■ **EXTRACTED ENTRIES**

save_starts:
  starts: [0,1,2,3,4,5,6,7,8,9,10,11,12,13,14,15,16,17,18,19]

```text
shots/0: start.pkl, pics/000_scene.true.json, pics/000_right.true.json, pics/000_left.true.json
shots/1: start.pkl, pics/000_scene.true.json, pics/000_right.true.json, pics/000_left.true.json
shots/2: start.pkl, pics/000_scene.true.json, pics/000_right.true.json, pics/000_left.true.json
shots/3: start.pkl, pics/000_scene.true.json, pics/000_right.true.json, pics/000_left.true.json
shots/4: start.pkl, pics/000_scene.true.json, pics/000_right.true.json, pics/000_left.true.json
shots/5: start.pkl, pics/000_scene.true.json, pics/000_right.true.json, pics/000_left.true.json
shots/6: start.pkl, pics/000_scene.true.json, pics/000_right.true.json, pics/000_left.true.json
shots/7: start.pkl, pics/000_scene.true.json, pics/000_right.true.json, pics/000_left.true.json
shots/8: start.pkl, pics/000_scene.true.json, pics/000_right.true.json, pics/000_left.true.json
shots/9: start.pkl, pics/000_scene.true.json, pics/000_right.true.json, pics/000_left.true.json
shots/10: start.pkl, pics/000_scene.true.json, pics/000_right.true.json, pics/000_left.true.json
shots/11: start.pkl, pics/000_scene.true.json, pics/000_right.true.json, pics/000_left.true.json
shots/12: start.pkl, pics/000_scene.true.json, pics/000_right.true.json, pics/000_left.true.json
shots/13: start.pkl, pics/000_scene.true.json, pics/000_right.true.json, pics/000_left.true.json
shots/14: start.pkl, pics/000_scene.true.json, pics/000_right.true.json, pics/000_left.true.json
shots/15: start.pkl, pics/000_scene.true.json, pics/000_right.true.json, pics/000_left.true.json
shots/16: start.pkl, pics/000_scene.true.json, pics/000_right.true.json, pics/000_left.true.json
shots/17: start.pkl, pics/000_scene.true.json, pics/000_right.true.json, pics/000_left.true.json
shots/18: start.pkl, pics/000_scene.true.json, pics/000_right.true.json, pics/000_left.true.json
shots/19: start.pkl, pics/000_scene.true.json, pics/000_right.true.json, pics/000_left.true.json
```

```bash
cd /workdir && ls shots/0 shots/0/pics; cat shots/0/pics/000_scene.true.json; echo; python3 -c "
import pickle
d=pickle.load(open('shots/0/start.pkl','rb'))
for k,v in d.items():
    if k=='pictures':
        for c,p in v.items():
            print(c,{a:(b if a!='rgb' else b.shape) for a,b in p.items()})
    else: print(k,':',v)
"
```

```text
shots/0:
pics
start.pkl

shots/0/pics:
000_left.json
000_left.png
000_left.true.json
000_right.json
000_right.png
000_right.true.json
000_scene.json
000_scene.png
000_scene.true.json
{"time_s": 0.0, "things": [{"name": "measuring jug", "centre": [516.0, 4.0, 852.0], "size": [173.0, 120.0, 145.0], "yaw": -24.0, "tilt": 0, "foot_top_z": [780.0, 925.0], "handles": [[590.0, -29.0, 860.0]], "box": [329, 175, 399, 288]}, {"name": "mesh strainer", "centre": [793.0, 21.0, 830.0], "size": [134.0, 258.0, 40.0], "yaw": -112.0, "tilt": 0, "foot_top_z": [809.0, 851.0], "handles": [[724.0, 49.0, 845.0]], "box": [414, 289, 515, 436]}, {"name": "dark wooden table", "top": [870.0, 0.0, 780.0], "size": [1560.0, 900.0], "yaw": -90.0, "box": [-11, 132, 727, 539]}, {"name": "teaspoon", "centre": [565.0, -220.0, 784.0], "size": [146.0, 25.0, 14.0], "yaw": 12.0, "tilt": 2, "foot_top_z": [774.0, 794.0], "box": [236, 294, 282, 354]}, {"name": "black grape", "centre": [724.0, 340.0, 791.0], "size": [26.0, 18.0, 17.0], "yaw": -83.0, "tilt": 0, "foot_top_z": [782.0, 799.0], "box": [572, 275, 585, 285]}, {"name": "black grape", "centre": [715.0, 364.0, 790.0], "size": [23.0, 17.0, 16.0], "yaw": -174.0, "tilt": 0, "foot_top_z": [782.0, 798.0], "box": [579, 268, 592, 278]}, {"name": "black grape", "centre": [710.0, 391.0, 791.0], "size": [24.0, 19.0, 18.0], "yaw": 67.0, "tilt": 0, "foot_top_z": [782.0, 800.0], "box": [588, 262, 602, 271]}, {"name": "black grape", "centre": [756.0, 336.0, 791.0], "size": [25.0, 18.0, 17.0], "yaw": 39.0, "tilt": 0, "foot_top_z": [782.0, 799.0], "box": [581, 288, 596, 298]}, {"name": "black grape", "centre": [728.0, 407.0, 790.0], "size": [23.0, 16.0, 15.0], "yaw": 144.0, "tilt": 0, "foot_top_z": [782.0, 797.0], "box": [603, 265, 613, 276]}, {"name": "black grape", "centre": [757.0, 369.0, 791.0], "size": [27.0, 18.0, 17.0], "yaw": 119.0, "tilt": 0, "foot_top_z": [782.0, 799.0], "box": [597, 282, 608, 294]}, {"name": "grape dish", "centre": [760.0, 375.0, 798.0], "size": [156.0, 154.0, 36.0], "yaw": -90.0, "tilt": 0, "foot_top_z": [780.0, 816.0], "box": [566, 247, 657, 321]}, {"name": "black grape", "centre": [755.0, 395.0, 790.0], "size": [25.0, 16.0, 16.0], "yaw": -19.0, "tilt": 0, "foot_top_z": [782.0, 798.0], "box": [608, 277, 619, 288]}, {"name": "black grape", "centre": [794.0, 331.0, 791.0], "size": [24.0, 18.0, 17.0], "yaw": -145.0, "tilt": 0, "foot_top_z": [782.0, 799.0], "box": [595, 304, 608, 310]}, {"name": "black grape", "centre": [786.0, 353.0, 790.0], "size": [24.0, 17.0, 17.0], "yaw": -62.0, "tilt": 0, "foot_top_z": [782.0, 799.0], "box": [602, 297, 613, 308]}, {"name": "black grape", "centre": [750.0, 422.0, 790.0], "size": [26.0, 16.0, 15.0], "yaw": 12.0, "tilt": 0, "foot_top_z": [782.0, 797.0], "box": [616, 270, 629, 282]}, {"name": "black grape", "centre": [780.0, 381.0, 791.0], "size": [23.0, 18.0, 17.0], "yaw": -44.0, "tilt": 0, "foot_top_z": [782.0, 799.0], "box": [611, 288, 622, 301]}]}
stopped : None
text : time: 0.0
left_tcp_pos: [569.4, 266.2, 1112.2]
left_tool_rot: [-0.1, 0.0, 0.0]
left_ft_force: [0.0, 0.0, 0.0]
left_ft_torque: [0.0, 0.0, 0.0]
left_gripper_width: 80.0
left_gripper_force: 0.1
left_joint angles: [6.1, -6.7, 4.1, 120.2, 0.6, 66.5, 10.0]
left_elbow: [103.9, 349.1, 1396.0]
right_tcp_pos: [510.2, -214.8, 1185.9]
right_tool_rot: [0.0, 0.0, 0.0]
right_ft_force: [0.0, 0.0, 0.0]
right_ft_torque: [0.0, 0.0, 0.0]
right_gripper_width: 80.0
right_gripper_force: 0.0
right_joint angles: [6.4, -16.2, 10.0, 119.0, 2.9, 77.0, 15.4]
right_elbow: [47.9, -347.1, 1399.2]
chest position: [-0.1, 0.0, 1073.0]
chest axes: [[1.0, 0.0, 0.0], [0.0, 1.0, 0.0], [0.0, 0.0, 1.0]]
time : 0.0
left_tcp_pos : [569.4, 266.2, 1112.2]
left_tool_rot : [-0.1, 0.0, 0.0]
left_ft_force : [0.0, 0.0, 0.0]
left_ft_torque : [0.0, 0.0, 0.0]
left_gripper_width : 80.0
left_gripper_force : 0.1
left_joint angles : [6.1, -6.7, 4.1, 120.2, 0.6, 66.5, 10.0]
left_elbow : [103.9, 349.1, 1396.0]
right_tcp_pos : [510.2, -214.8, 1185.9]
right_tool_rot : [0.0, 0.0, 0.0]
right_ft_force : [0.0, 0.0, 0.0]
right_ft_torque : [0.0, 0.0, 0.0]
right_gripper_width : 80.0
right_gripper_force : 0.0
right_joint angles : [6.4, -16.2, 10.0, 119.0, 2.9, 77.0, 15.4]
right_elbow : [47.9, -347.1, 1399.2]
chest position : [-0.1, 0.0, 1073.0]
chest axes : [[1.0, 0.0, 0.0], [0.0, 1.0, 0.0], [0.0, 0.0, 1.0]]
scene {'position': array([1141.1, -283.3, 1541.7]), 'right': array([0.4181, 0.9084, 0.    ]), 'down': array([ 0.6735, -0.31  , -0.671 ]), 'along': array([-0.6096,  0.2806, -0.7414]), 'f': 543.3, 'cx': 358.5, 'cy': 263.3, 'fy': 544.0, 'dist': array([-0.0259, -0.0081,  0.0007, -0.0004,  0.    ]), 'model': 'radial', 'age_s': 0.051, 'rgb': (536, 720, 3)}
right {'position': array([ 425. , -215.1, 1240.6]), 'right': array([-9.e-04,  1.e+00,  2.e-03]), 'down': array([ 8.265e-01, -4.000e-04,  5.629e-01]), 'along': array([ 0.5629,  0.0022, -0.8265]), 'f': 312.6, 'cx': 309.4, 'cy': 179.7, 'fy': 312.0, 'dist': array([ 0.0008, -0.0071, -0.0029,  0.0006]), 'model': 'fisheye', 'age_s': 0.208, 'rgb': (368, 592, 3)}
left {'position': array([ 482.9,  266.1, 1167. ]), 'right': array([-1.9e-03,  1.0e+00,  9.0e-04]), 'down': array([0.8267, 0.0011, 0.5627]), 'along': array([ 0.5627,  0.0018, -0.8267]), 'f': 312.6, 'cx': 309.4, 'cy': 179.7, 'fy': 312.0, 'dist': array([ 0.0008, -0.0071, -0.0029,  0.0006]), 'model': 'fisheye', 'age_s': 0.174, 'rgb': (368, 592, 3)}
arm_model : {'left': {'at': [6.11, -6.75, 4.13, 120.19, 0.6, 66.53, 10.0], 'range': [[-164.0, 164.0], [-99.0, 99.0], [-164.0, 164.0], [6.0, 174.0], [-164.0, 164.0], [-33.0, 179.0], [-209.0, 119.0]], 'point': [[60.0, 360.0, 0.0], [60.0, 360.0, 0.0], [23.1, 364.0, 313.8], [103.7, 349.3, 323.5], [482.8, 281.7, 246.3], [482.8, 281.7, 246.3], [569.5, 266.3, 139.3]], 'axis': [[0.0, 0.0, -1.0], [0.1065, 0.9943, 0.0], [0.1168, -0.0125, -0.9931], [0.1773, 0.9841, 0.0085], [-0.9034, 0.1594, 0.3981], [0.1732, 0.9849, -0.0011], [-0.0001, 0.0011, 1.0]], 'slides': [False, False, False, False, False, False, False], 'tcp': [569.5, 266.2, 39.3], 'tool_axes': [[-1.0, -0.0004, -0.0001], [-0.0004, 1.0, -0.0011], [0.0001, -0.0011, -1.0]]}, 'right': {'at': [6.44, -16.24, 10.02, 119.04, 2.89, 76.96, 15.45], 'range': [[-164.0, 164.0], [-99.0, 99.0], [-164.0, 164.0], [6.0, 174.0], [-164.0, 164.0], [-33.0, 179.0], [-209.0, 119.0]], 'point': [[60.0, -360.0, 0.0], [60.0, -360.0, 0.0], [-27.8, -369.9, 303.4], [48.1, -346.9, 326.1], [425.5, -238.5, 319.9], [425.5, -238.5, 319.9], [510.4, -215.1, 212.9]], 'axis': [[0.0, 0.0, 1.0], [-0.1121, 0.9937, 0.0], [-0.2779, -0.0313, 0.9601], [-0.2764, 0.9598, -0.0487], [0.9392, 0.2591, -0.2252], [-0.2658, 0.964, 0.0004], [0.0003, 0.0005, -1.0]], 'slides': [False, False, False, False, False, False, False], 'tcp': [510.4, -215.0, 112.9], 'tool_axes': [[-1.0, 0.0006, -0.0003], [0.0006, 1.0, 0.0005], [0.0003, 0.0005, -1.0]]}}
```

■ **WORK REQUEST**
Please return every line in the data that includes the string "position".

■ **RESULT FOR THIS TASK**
chest position: [-0.1, 0.0, 1073.0]
chest position : [-0.1, 0.0, 1073.0]
scene {'position': array([1141.1, -283.3, 1541.7]), 'right': array([0.4181, 0.9084, 0.    ]), 'down': array([ 0.6735, -0.31  , -0.671 ]), 'along': array([-0.6096,  0.2806, -0.7414]), 'f': 543.3, 'cx': 358.5, 'cy': 263.3, 'fy': 544.0, 'dist': array([-0.0259, -0.0081,  0.0007, -0.0004,  0.    ]), 'model': 'radial', 'age_s': 0.051, 'rgb': (536, 720, 3)}
right {'position': array([ 425. , -215.1, 1240.6]), 'right': array([-9.e-04,  1.e+00,  2.e-03]), 'down': array([ 8.265e-01, -4.000e-04,  5.629e-01]), 'along': array([ 0.5629,  0.0022, -0.8265]), 'f': 312.6, 'cx': 309.4, 'cy': 179.7, 'fy': 312.0, 'dist': array([ 0.0008, -0.0071, -0.0029,  0.0006]), 'model': 'fisheye', 'age_s': 0.208, 'rgb': (368, 592, 3)}
left {'position': array([ 482.9,  266.1, 1167. ]), 'right': array([-1.9e-03,  1.0e+00,  9.0e-04]), 'down': array([0.8267, 0.0011, 0.5627]), 'along': array([ 0.5627,  0.0018, -0.8267]), 'f': 312.6, 'cx': 309.4, 'cy': 179.7, 'fy': 312.0, 'dist': array([ 0.0008, -0.0071, -0.0029,  0.0006]), 'model': 'fisheye', 'age_s': 0.174, 'rgb': (368, 592, 3)}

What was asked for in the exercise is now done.